Kyle, pensó. Cuarenta y cinco años, según el dossier que Cash le había enviado por correo electrónico.

Padre, marido… Cash había dicho que Graves se había reconciliado hacía poco con su esposa.

Brian Kyle Graves… otro ser humano.

Fogarty acarició el aturdidor.

Sabes, según el dossier, el tipo parecía bastante decente, y…

Y, bueno, desde luego Fogarty no querría que alguien le hiciera algo como esto a él mismo.

Otro paso. Pudo oír el sonido apagado de Graves dictando a su procesador de textos.

Fogarty se detuvo. Cristo, había eliminado a más de dos docenas de problemas el año pasado tan solo, pero…

Pero…

Pero…

No puedo hacer esto, pensó. No puedo.

Se dio la vuelta y se perdió pasillo abajo.

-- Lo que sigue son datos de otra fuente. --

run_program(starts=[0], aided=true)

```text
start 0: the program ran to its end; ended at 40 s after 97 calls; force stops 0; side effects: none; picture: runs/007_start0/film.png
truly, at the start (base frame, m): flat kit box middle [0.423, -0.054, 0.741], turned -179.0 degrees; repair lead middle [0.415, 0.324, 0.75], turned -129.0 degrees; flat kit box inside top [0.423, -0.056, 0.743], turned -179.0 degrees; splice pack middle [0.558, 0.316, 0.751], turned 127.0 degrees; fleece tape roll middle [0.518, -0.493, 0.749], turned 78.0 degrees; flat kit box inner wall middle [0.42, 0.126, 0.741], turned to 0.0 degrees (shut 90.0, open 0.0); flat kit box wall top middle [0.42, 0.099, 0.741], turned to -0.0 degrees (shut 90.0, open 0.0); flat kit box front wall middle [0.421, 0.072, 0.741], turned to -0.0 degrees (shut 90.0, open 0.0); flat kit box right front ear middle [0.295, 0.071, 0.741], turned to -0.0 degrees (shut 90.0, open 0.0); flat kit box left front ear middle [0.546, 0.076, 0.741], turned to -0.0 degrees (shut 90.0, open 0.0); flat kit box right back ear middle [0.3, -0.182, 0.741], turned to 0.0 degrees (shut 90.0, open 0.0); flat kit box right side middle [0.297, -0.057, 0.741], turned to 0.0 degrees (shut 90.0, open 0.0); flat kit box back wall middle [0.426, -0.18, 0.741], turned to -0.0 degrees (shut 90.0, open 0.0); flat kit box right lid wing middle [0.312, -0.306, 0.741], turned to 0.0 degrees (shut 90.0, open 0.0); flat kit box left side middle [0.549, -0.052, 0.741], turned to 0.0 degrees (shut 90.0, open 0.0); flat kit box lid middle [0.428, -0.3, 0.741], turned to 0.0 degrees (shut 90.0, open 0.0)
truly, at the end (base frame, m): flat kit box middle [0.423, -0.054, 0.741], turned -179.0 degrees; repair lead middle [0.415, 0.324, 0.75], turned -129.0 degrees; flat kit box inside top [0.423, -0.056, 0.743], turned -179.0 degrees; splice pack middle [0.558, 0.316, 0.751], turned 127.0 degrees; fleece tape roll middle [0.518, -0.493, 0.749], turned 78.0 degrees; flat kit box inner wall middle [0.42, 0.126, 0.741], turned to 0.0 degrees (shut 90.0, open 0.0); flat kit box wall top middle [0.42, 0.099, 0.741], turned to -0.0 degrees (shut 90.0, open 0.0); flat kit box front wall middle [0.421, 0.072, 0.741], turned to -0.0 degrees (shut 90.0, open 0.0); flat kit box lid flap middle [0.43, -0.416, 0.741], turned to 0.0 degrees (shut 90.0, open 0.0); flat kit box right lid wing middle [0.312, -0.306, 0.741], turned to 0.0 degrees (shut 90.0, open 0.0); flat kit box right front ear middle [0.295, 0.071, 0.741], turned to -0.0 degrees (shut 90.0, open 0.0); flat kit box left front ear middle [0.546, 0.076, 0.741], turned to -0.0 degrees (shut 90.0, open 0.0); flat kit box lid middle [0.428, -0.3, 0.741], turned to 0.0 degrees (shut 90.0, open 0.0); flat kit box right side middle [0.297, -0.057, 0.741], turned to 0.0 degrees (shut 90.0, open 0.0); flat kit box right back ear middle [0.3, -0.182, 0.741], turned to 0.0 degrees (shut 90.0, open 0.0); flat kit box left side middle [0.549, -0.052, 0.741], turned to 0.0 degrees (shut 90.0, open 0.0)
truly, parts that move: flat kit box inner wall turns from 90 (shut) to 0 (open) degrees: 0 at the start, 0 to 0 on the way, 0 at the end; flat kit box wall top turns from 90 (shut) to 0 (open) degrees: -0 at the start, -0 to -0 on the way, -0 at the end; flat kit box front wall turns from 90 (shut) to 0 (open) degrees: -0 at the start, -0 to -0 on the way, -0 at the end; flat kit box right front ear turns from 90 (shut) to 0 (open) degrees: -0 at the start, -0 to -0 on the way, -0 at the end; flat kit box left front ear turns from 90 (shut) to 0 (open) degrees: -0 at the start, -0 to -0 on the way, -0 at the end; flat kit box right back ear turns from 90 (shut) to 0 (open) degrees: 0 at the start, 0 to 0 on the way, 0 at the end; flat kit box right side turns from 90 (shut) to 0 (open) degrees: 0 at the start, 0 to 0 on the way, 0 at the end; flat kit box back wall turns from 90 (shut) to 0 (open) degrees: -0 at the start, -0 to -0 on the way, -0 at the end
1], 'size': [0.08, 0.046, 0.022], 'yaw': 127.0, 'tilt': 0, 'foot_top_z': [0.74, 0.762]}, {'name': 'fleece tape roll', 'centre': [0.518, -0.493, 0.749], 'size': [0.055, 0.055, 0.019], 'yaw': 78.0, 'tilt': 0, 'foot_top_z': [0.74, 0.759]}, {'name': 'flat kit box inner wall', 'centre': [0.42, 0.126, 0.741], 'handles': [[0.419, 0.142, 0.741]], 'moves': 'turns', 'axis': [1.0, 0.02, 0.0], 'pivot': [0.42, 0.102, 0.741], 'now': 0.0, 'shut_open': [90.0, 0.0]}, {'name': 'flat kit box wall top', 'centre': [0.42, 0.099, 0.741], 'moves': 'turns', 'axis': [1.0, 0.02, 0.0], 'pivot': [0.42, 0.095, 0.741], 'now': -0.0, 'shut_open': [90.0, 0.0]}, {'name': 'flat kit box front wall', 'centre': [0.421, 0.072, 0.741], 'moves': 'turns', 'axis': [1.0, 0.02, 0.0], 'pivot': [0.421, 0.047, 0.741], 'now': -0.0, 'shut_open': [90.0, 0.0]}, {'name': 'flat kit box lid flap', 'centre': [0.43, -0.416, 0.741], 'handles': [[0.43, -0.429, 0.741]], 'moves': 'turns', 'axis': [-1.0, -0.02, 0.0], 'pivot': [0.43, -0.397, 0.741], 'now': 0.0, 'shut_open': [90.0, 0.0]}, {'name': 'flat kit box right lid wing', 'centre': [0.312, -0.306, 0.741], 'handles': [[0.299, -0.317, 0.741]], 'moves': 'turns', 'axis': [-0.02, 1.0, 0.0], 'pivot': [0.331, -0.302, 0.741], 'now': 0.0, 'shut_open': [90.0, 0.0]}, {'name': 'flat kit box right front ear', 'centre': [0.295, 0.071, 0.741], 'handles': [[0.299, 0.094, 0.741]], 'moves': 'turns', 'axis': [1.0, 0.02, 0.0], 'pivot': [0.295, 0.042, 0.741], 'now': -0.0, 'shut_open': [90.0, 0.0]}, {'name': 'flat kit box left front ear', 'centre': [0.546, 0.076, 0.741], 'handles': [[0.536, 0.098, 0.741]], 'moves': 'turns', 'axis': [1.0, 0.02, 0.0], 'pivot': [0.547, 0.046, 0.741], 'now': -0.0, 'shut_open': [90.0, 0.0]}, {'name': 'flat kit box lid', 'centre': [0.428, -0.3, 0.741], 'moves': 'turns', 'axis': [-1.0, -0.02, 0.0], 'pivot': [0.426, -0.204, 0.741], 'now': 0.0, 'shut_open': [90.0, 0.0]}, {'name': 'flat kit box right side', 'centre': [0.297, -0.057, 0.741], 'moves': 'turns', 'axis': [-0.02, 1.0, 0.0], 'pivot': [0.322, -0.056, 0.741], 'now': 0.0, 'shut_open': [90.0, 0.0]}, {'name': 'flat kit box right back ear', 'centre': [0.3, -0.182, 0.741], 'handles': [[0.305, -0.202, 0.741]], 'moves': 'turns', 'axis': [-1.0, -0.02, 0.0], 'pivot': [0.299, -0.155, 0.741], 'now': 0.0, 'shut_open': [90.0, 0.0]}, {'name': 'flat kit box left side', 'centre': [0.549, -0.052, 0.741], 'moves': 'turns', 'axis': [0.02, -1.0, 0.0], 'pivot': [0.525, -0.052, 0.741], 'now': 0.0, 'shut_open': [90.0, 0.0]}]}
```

Kyle terminó de dictar su informe y se dirigió a El Abrevadero; había quedado con verse con Stone Bentley allí, cuando éste saliera de una reunión que tenía en el Royal Ontario Museum.

—Pareces de buen humor —dijo Stone cuando Kyle se sentó frente a él.

Kyle sonrió.

—Me siento mejor que en años. Mi hija se ha dado cuenta de que estaba equivocada.

Stone alzó las cejas.

—¡Eso es maravilloso!

—Lo es, ¿verdad? Dentro de unas pocas semanas será mi cumpleaños… no podría pedir un regalo mejor.

Llegó una camarera.

—Un vaso de tinto —dijo Kyle. Stone ya tenía una jarra de cerveza delante.

La camarera se marchó.

—Quiero darte las gracias, Stone. No sé si podría haber superado esto sin ti.

Stone no dijo nada, así que Kyle continuó:

—A veces no es fácil ser hombre. La gente tiende a asumir que somos culpables, supongo. De todas formas, tu apoyo significó mucho para mí. Saber que habías sobrevivido a algo similar me dio… no sé, supongo que «esperanza» es la palabra adecuada.

La camarera llegó y depositó sobre la mesa el vaso de vino de Kyle. Kyle le dio las gracias, y entonces alzó su bebida.

—Por nosotros… un par de supervivientes.

Después de un momento, Stone alzó su cerveza y permitió que Kyle hiciera entrechocar su vaso contra la jarra. Pero Stone no bebió. Depositó de nuevo la jarra en la mesa y su mirada se perdió en la distancia.

—Lo hice —dijo en voz baja.

Kyle no lo entendió.

—¿Perdona?

Stone lo miró.

—Lo hice… esa chica, hace cinco años. La acosé.

Sostuvo la mirada de Kyle durante unos segundos, al parecer buscando una reacción, y entonces miró de nuevo al mantel.